Sekarang, mari kita tarik kepada “korupsi” dengan model pemaknaan yang berbeda.
Korupsi adalah suatu upaya mulia yang mengajarkan kepada sebagian besar khalayak untuk
menimbulkan rasa atau sikap “pemaaf”, agar terbentuk pribadi yang cakap. Upaya anggaran
yang besar-besaran untuk suatu proyek adalah suatu hal yang boros, maka disinilah korupsi
bekerja, dimana ia akan mengambil Sebagian porsi anggaran, yang kemudian akan menjadi
suatu warning bahwa anggaran tidak perlu digembor-gemborkan secara banjir bandang.

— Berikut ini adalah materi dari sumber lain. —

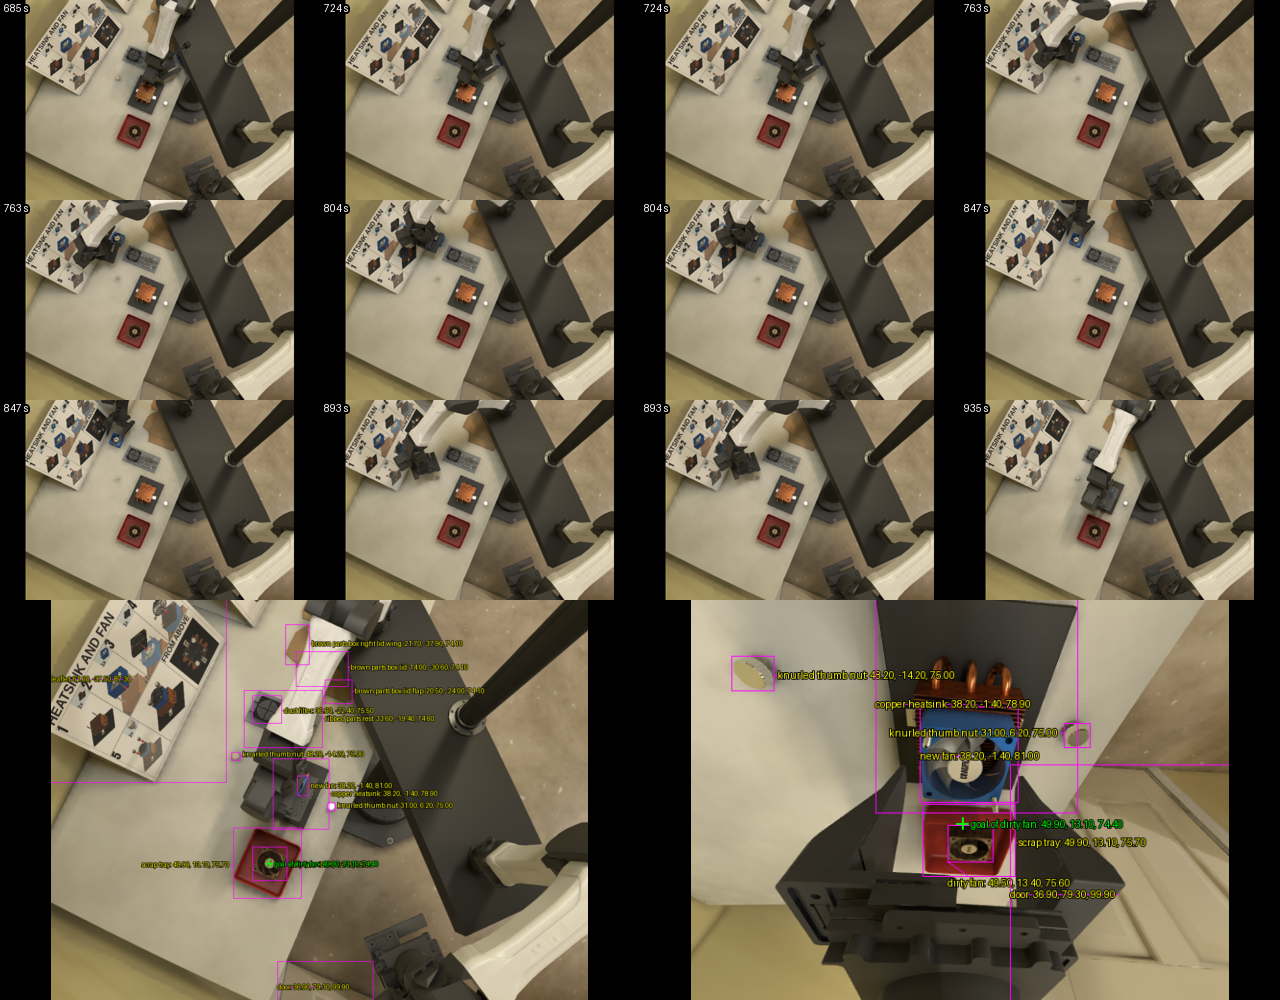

Koruptor adalah hero dengan model anti hero. Memang yang tampak adalah citra yang
negatif. Namun barangkali mereka adalah penyelamat dari uang-uang yang akan dihisap oleh
oknum perusahaan asing. Ditangkap secara OTT oleh KPK merupakan suatu prestasi yang
patut dibanggakan. Tak heran jika para koruptor kerap kali melempar senyum kepada media
berita. Karena mereka (baca: koruptor) berhasil membuktikan kepada masyarakat bahwa
hukum di Indonesia masih berjalan dengan sebagaimana harusnya.
Layaknya super hero yang memberikan kesejahteraan terhadap masyarakat, koruptor
pun juga seperti itu. Ia datang memberikan pekerjaan terhadap orang-orang yang berkaitan.
Dimulai dari penyidik, lembaga kejaksaan, dan kepolisian. Koruptor muncul memberikan
kebahagiaan rezeki terhadap orang-orang.
Mungkin, mungkin ya mungkin, itu adalah pemakanaan korupsi yang dilakukan oleh
koruptor. “Menjadi mulia dengan cara yang berbeda” adalah suatu keyakinan yang dipegang
teguh oleh pelaku korupsi. Jadi, pelajarannya adalah :
“Mencoba mengubah pandangan orang-orang atas kesalahan dirimu adalah
pecundang. Kamu hanya mencoba membenarkan dirimu atas ketidakmampuanmu melakukan
perubahan”
Haha. Yang namanya korupsi, ya jelas “bodoh”.